Ana Maria já estava acostumada com os ensaios de encontros, mas foi surpreendida com a ligação de Rodolfo no dia seguinte. Sentiu a insegurança própria diante do desconhecido. Aceitou o convite com algumas reticências. Um jantar num restaurante aconchegante, vinho e palavras esculpidas no que de mais raro existe na literatura. O cenário perfeito para representação das fantasias, as palavras perfeitas para a construção de um roteiro romântico, os personagens escolhidos numa multidão de desencontrados...
Algumas noites foram suficientes para as juras de amor eterno.  O projeto amoroso ganhava força nas palavras convincentes de Rodolfo. Casamento, filhos, casa no campo, viagens paradisíacas... Ana Maria acreditou no verdadeiro encontro e se desfez de algumas defesas. Apresentou os filhos, mostrou suas fragilidades, assumiu a relação para a família e amigos, afirmou a convicção do enlace na precipitada paixão.
Rodolfo começou a conviver na casa de Ana Maria e a participar dos almoços de família aos domingos. Todos foram envolvidos por seu carisma e sensibilidade. Era certo “Ana Maria havia encontrado o companheiro perfeito.”
O conto de fadas, abruptamente, amadureceu numa narrativa com capítulos imprevisíveis: Rodolfo começou a interferir na relação de Ana Maria com os filhos; os pais de Ana Maria se afastaram assustados com alguns rompantes que presenciaram; Ana Maria deixou de freqüentar os lugares de costume... Sentia receio da instabilidade do companheiro, mas tentava se convencer da sinceridade dos seus sentimentos.  Necessitava crer que o compromisso amoroso era possível...
As juras de amor duelavam com o fel das palavras. As tantas acusações traçaram um perfil de mulher doente com emoções exasperadas. Ana Maria não conseguia se reconhecer nos sentimentos retalhados e se reencontrar com o homem que conhecera.
Sentia pena da carência de Rodolfo, sentia medo de sua agressividade... Vivia dividida entre as desculpas para os amigos e familiares e a necessidade de acreditar no resgate do amante dos primeiros momentos. Os conflitos se tornaram constantes. Desencontros e desconfianças. Frustrações eram escondidas nos ardentes encontros sexuais.
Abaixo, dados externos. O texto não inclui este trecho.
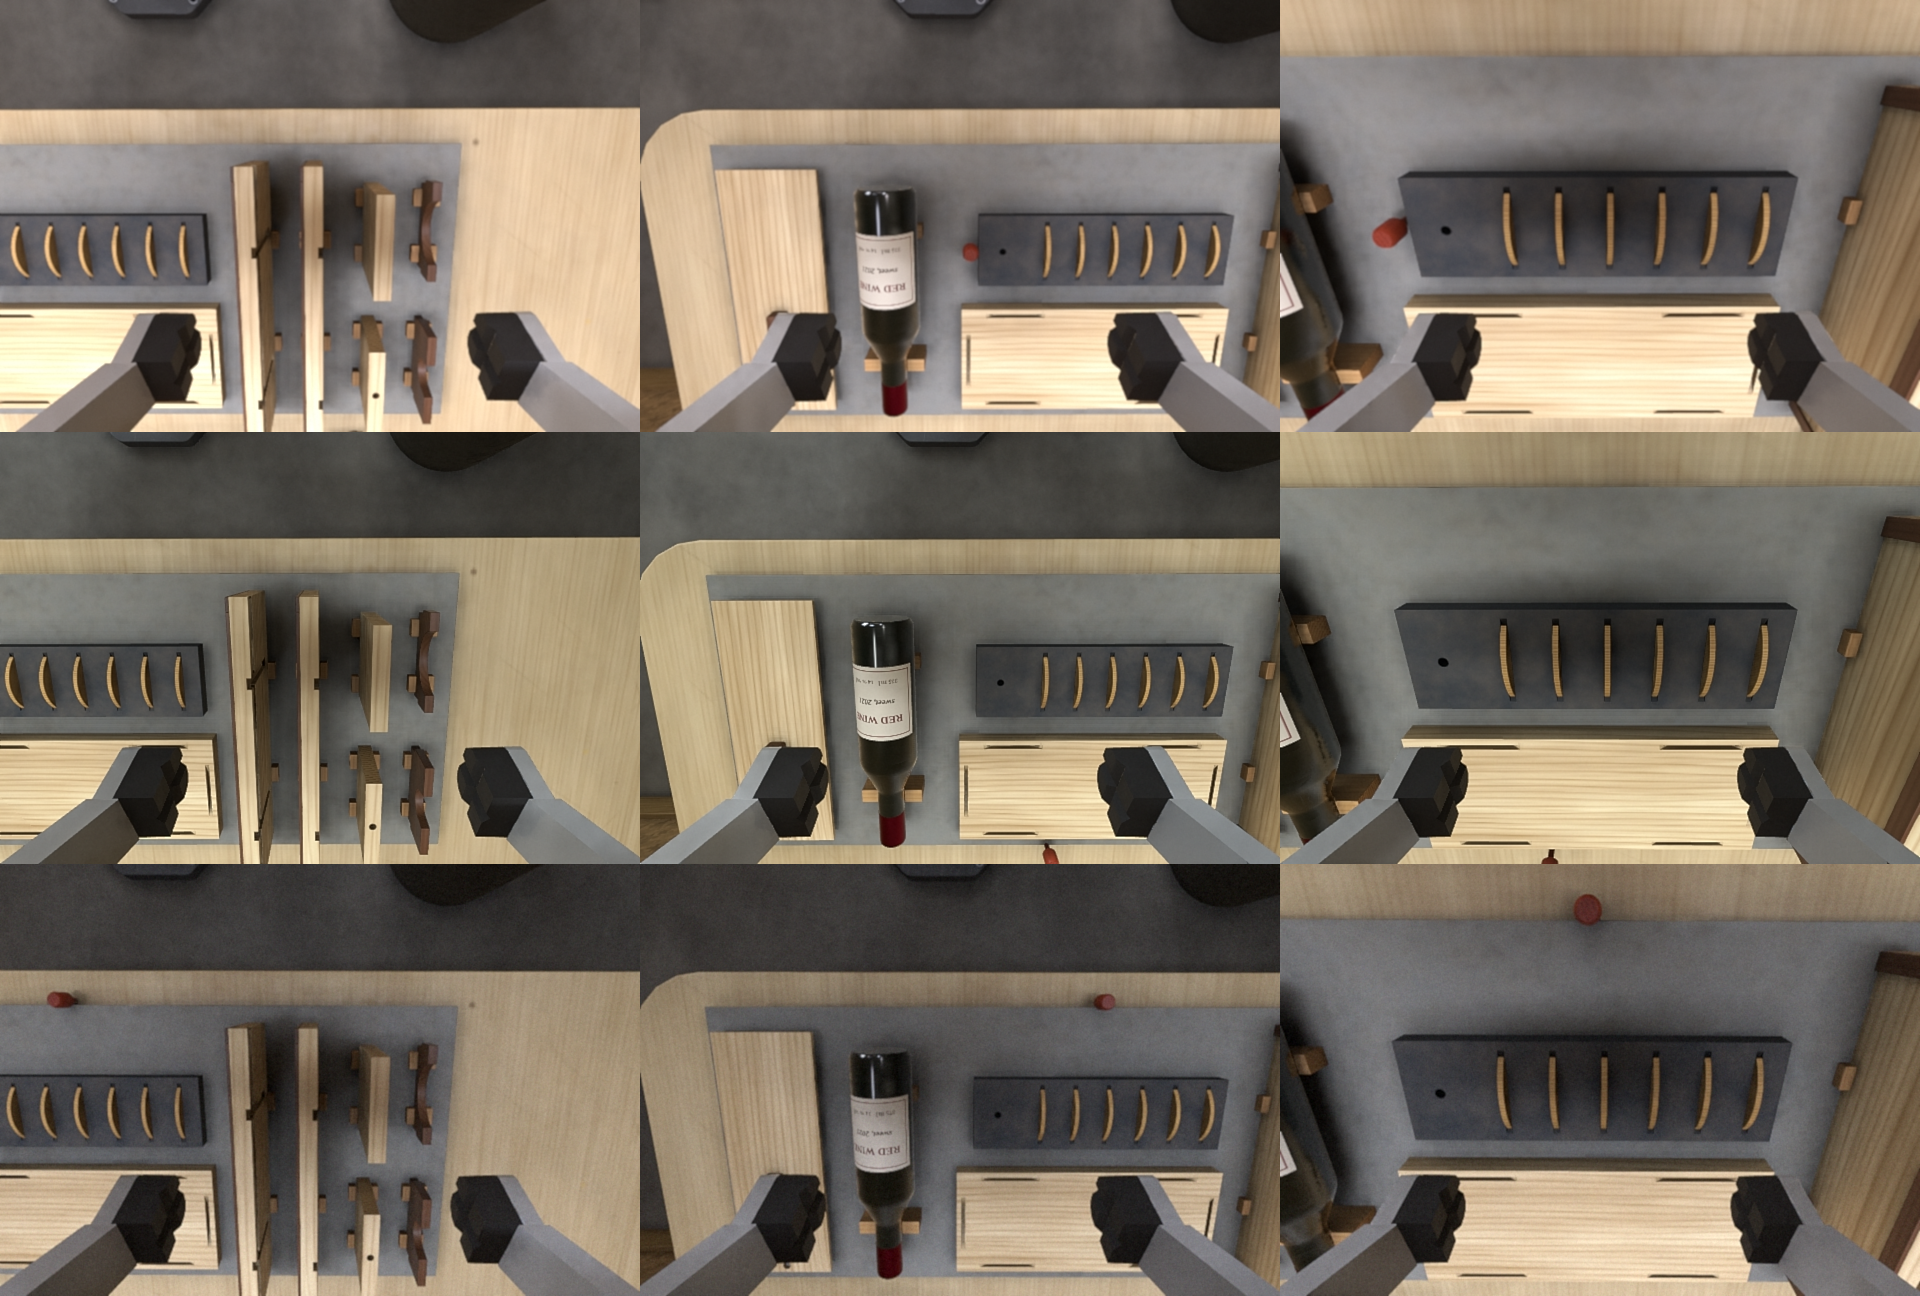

Rodolfo e Ana Maria adoeciam com a falta de respeito e carinho, mas insistiam em não perceber a ausência de amor.
O projeto amoroso foi emoldurado nos grandes silêncios. Não havia espaço para verdades individuais, as palavras foram escondidas nos olhares dispersos... As conversas cotidianas e a grande vergonha não declarada dos outros, aos poucos, foram incorporadas nos gestos da mulher fragilizada. Seu desempenho como profissional começou a ser questionado. Como uma administradora não conseguia gerenciar sua vida pessoal?
O sorriso de Ana Maria apagou e ela se encarcerou, refém de suas carências e medos.
Ela tentou se afastar, buscar o que pressentia ter perdido. Viajou, mudou o caminho rotineiro, não atendia o telefone, mas Rodolfo sempre aparecia depois de alguns períodos de distanciamento. Surgia abatido e com promessas de mudanças e discursos renovados.
Um dia, como se alertada de um diagnóstico de uma grave doença, Ana Maria percebeu que sua sanidade estava por um fio e que restava apenas a possibilidade de abortar o projeto amoroso e matar as esperanças com a cicatriz de uma desilusão.
Refugiou-se em seu mundo interior e tentou se reencontrar. Já estava irremediavelmente mudada, mas ainda havia possibilidade de recomeço, resgatando a auto-estima.
Alguns dias de silêncio. Ana Maria retornou aos trajetos cotidianos e viu de longe Rodolfo com o olhar manso e os gestos sedutores conversando com uma conhecida. Distante, assistiu à performance de Rodolfo com indiferença. Não sentia nada, talvez um pouco de pena de si própria. O mesmo olhar prometia as mesmas juras de amor. O cenário se abriu em uma nova perspectiva: a representação do projeto amoroso continuava com uma nova personagem.
Os passos se tornaram leves e sombreados com um sorriso esquecido. Não poderia apagar a história, os sonhos e as cicatrizes gravadas em sua alma, mas sentiu indiferença pelo passado. Compreendeu que algumas vezes viveu palavras que realmente não sentiu, jurou a eternidade quando só tinha o presente, também ludibriou e magoou os outros.
A autoria do estelionato emocional não tem um perfil definido. A prática do delito independe de sexo, idade ou nível social. Não há inocentes. São tantas as armadilhas e tantas as desculpas... O artifício mais poderoso é a esperança depositada no outro sem garantias do resgate do projeto pessoal íntegro.
Ana Maria...


ESTRICNINA


Abro o jornal de quinta-feira (15/03/2007) e passo os olhos pelas manchetes. O título “Mulher morre após fazer pacto de morte com o namorado” me chama atenção e inconscientemente traço um paralelo com a obra do dramaturgo William Shakespeare: Romeu e Julieta. Imagino dois jovens descobrindo o amor, lutando contra as intempéries cotidianas... O romantismo à beira do desespero e a morte como o desfecho da trama. Percorro o artigo e, logo nas primeiras informações, desfaço as analogias poéticas e ergo as cruéis realidades da modernidade.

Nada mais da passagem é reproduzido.